Dopo avere ricostruito con grande precisione gli avvenimenti di quel 8 maggio di 79 anni fa, gli autori fanno una riflessione acuta: «Chi quel pomeriggio sparò a Iolanda Gridelli e chi nella notte spianò i mitra contro 17 persone, in quel momento inermi, si macchiò senz’altro di una grave colpa, ma essa fu conseguenza di quel pervertimento portato dai vent’anni di dittatura feroce e dalla tragedia della guerra in cui il fascismo precipitò l’Italia e la sua gente, e di cui esso solo porta esclusiva e completa responsabilità.

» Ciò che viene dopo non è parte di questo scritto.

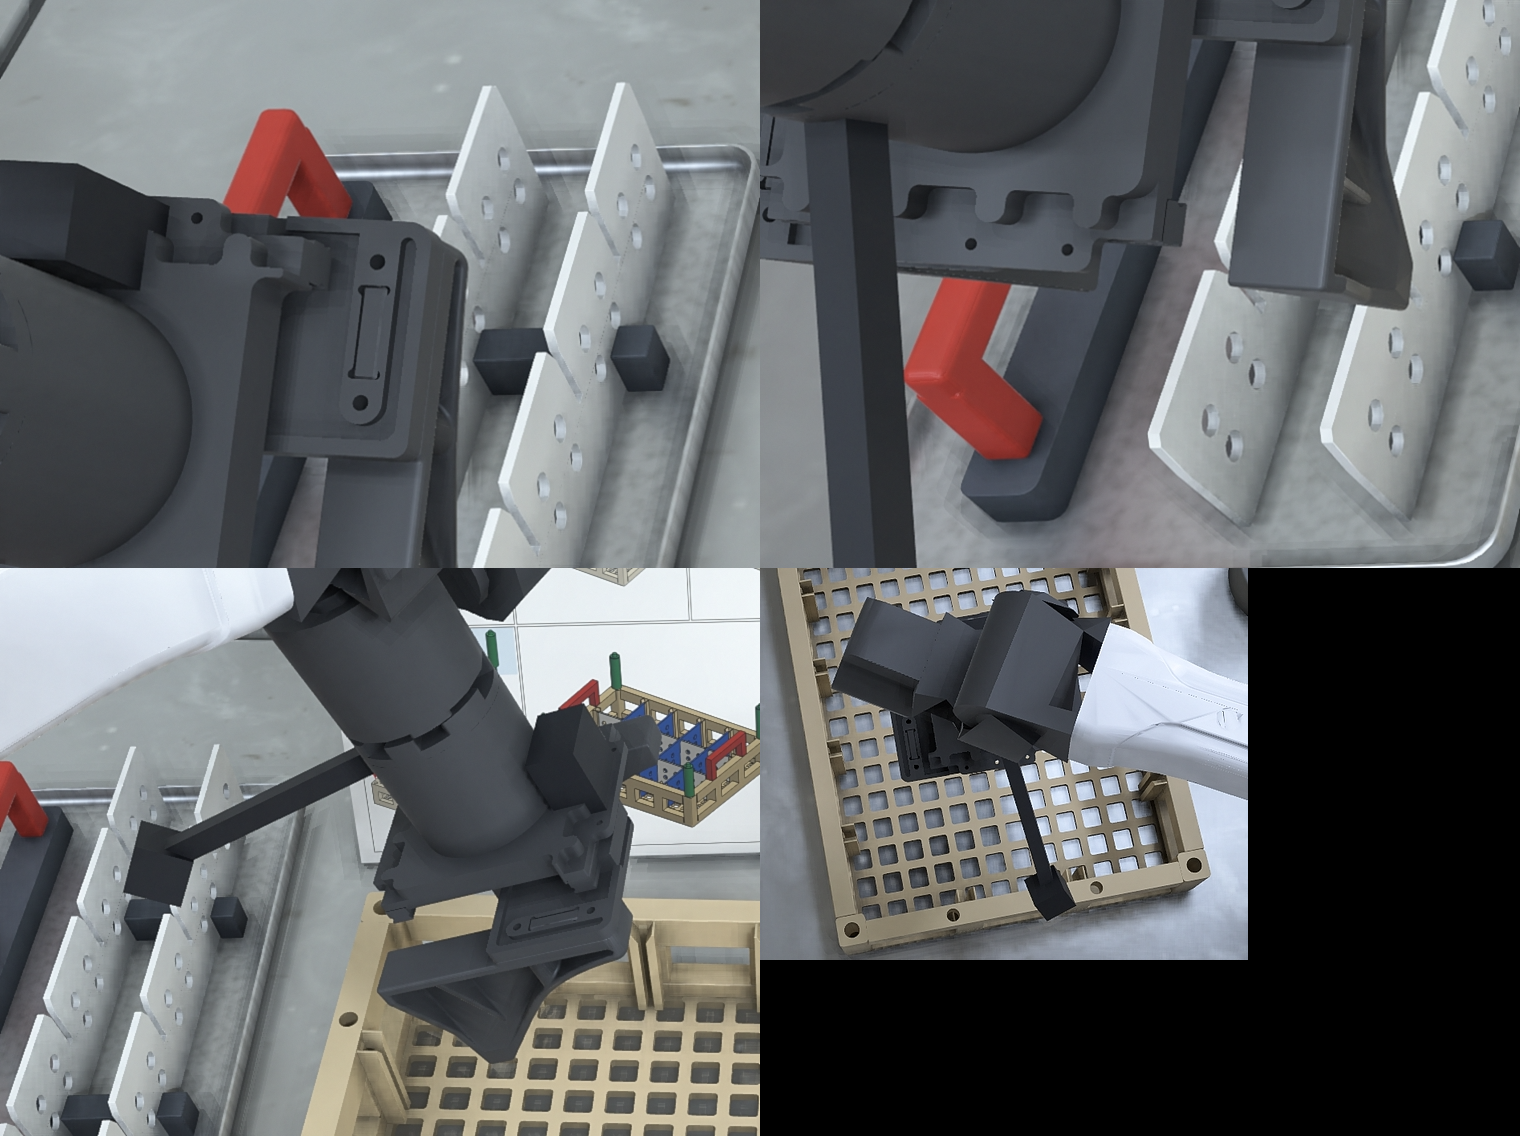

Chi lo servì con zelo fino all’ultimo, e pagò anche con la vita, può senz’altro aspirare alla pietà umana per la violenza di cui fu vittima, ma non all’ingresso nella memoria pubblica condivisa: su questioni come la democrazia, la libertà, la pace, l’uguaglianza degli esseri umani, il rispetto del diritto internazionale, tutti conculcati dal fascismo, è bene che la linea che separa quanti si dispongono da una parte o dall’altra di questi valori resti, ora e sempre, ben marcata». Per questo motivo Brighi e Gagliardo non concordano con la proposta che riemerge di tanto in tanto di commemorare con una lapide pubblica le vittime della strage, perché la memoria civile collettiva si nutre di una condivisione di principi alla base della Costituzione e della Repubblica democratica, che non possono essere incarnati da chi a differenti livelli aveva comunque aderito al fascismo.